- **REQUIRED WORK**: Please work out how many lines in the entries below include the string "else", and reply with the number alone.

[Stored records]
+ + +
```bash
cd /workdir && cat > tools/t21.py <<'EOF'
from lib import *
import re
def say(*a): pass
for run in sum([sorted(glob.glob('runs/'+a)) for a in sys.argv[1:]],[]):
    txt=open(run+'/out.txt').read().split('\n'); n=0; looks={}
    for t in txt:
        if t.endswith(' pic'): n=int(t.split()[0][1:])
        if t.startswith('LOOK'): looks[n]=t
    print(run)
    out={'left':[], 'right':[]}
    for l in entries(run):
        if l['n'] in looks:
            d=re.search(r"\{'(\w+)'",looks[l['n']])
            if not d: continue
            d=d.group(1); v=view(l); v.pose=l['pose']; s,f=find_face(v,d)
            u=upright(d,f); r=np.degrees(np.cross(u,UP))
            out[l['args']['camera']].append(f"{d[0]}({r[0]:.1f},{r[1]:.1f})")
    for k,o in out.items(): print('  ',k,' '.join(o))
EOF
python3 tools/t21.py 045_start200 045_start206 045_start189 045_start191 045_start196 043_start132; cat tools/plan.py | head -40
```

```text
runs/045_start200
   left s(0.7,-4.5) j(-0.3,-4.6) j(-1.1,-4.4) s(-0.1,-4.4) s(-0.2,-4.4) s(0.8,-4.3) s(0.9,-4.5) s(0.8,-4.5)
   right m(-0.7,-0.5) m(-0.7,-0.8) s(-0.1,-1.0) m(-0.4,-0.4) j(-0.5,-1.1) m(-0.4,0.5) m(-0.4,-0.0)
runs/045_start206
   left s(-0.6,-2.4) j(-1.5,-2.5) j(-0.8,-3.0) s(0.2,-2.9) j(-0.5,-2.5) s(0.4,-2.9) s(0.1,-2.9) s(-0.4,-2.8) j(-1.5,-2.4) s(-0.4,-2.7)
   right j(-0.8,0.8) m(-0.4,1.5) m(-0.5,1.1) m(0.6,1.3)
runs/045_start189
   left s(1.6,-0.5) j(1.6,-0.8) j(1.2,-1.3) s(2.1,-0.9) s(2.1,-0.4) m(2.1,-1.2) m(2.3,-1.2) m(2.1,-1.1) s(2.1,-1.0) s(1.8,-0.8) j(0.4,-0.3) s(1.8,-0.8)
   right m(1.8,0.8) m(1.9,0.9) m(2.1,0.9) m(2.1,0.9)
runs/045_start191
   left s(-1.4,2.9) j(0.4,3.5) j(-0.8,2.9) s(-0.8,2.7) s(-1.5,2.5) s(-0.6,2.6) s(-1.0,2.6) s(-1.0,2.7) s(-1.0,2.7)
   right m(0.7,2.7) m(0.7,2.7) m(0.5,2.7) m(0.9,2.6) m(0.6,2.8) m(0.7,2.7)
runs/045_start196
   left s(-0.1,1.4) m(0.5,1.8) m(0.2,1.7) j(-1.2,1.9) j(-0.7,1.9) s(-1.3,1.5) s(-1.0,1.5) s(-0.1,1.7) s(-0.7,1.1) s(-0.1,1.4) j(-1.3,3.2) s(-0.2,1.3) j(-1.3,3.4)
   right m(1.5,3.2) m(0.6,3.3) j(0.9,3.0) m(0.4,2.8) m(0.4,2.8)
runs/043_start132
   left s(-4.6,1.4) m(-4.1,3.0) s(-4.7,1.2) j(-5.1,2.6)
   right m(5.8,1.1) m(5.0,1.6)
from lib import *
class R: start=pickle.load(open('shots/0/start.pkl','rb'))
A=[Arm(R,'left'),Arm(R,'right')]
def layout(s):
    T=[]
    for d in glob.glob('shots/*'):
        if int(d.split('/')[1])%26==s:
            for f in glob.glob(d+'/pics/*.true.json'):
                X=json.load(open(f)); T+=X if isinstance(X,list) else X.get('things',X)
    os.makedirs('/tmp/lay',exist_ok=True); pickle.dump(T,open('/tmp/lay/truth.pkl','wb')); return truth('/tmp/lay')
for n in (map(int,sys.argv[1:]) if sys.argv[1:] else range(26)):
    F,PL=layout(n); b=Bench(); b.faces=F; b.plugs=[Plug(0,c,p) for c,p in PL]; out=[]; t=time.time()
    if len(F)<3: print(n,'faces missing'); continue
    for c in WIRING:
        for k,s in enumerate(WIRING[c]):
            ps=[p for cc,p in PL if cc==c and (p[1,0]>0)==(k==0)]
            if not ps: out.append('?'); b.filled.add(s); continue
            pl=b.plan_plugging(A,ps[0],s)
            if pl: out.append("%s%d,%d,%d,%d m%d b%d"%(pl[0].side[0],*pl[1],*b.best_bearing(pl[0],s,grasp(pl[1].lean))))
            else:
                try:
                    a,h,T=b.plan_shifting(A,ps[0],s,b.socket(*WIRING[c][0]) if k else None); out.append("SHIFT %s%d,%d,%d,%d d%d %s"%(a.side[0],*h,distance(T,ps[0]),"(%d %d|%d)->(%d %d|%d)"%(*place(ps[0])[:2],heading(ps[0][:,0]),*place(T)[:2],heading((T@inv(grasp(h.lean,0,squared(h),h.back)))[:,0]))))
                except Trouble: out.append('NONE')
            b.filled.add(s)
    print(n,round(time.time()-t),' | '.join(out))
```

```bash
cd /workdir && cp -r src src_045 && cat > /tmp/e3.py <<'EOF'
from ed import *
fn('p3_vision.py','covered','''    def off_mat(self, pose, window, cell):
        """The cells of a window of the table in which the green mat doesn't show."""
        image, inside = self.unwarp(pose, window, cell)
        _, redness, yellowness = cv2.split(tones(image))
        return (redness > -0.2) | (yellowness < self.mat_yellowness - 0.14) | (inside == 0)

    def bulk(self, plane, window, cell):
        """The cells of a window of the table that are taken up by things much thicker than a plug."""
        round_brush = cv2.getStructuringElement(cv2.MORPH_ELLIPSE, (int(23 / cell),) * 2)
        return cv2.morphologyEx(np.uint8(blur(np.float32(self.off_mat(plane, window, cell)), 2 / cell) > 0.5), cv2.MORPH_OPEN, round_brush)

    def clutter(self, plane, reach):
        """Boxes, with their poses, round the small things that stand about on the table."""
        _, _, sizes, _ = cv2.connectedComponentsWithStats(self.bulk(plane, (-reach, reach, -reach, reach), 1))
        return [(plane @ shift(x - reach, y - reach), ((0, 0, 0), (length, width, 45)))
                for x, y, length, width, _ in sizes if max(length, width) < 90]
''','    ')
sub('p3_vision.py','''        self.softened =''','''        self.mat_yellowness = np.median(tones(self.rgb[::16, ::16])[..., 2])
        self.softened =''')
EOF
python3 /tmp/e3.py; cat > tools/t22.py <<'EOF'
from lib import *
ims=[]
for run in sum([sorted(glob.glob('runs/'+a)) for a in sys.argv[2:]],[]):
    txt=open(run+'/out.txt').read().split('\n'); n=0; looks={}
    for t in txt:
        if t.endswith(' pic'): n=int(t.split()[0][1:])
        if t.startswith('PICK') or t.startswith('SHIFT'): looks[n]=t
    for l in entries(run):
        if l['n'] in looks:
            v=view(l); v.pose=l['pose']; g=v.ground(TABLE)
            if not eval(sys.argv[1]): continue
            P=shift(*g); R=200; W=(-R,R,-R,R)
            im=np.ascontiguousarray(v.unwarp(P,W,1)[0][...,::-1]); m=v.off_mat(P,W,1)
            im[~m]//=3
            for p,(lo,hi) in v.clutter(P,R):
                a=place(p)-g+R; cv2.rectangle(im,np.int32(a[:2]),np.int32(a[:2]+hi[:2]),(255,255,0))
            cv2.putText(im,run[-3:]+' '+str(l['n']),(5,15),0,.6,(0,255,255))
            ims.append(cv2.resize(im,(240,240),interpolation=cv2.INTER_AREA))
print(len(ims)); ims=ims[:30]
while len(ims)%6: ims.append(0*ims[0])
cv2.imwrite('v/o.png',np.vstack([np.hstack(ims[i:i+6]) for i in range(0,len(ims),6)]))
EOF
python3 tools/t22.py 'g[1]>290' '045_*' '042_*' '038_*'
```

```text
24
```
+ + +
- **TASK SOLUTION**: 4